1956 film by William F. Claxton

Stagecoach to Fury is a 1956 American Western film directed by William F. Claxton and starring Forrest Tucker and Mari Blanchard. It was the first film from Robert L. Lippert's Regal Films; the B picture unit of 20th Century Fox set up to provide second features shot in CinemaScope.

The film, with exteriors shot around Kanab, Utah was nominated for an Academy Award for black-and-white cinematography for the 29th Academy Awards.

Others in the film include Wallace Ford as Judge Lester Farrell, Ellen Corby as Sarah Farrell, Wright King as Ralph Slader, Paul Fix as Tim O'Connors, and Rodolfo Hoyos Jr., as Lorenzo Gracia.

==Plot==
A stagecoach with a mixed group of passenger en route to the town of Fury makes a stop at a layover. Upon arrival the passengers are held up. Lorenzo Garcia and his gang of bandidos capture and disarm the passengers, shooting one when he lowers his hands to stop his falling trousers. The two staff of the coaching stop are missing and presumed murdered. Garcia questions former Army captain Frank Townsend, now riding shotgun on the stagecoach, about the location of the shipment of Federal Government gold they expected to be on the stagecoach. After Garcia shoots and wounds Tim O'Connor, the stagecoach driver, to encourage Townsend to give him the information, Townsend reveals that the stagecoach was to remain at the layover until a wagon containing the gold shipment would arrive and transfer the cargo to the stage.

Garcia holds the prisoners as his band awaits the gold shipment.

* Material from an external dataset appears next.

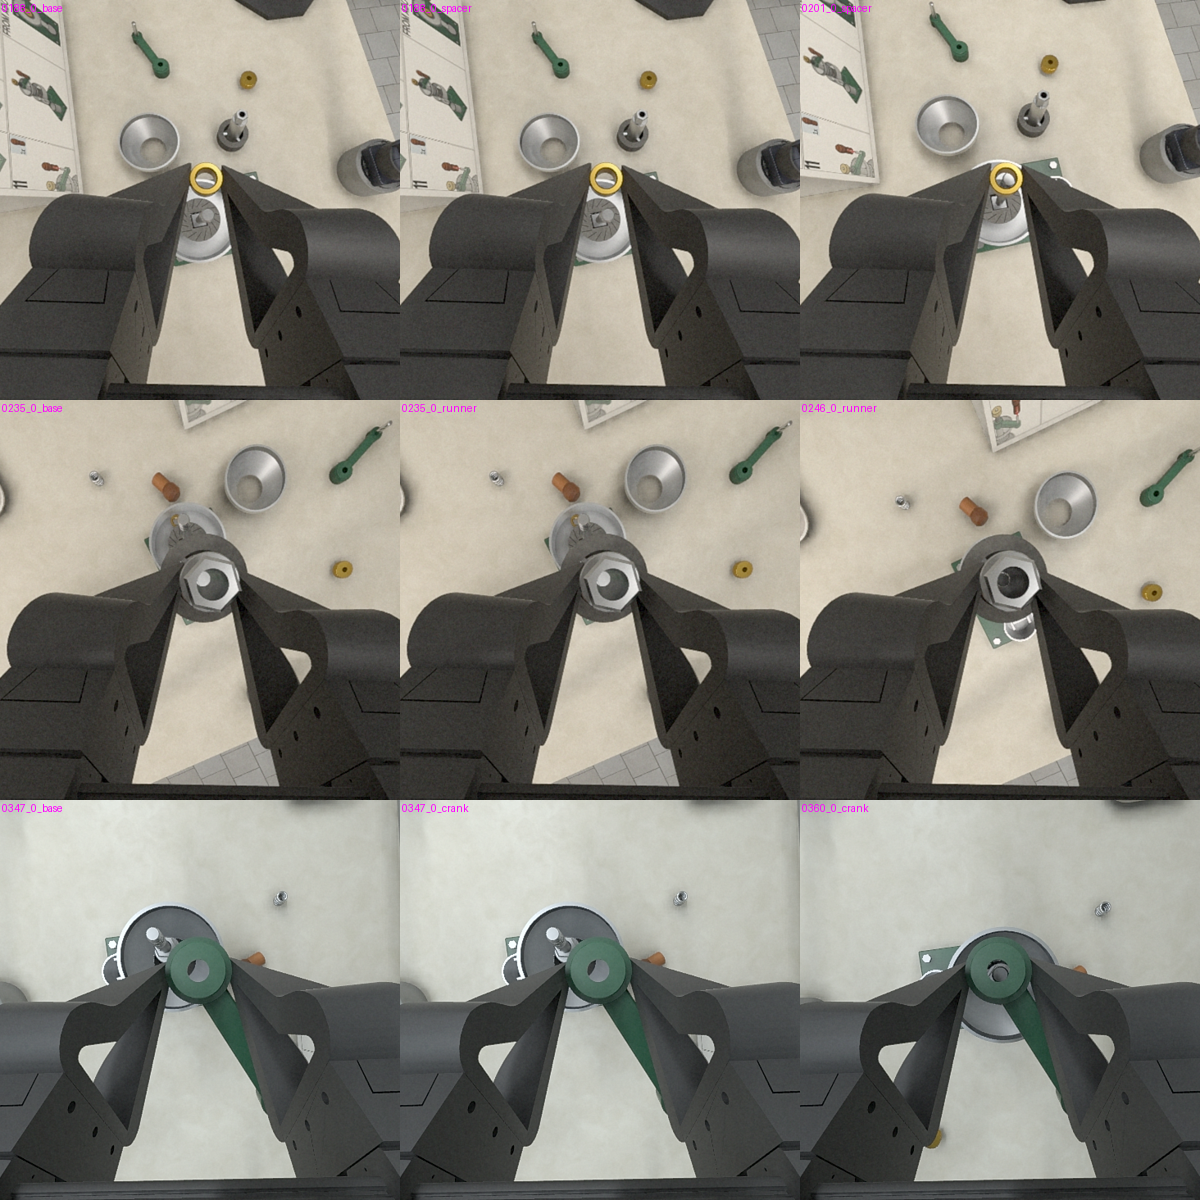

Among the surviving passengers are young gunslinger Ralph Slader, who the bandidos are eager to goad into a gunfight, a cowardly judge escaping the vengeance of criminals, a scheming woman who has arranged to rob and murder her husband, and Townsend's fiancée. (We learn the characters back stories through flashbacks.) Though Garcia explains the passengers will remain safe if they follow his orders, Townsend feels that Garcia would not want any witnesses to his robbery to be left alive. He plots with the judge to overpower the men guarding them so they can warn the wagon with the gold through gunfire. When Garcia and his men ride off to intercept the gold, Townsend and the judge succeed in capturing their guards, they warn the gold wagon, and Townsend rides off to stop Garcia from getting the gold. As Garcia and his men wage a gun battle with the men on the gold wagon, Townsend arrives and begins picking off Garcia's men from a nearby mountain. Eventually only Garcia is left, and Townsend kills him in a duel on horseback.

==Production==
Parts of the film were shot in the Gap in Utah.

==Reception==
The film grossed $250,000 in its first five months and Variety estimated it to earn $600,000.

==Quotes==
"Justice sometimes moves in strange company. Its judgement is not always empty. Though its sting be cruel."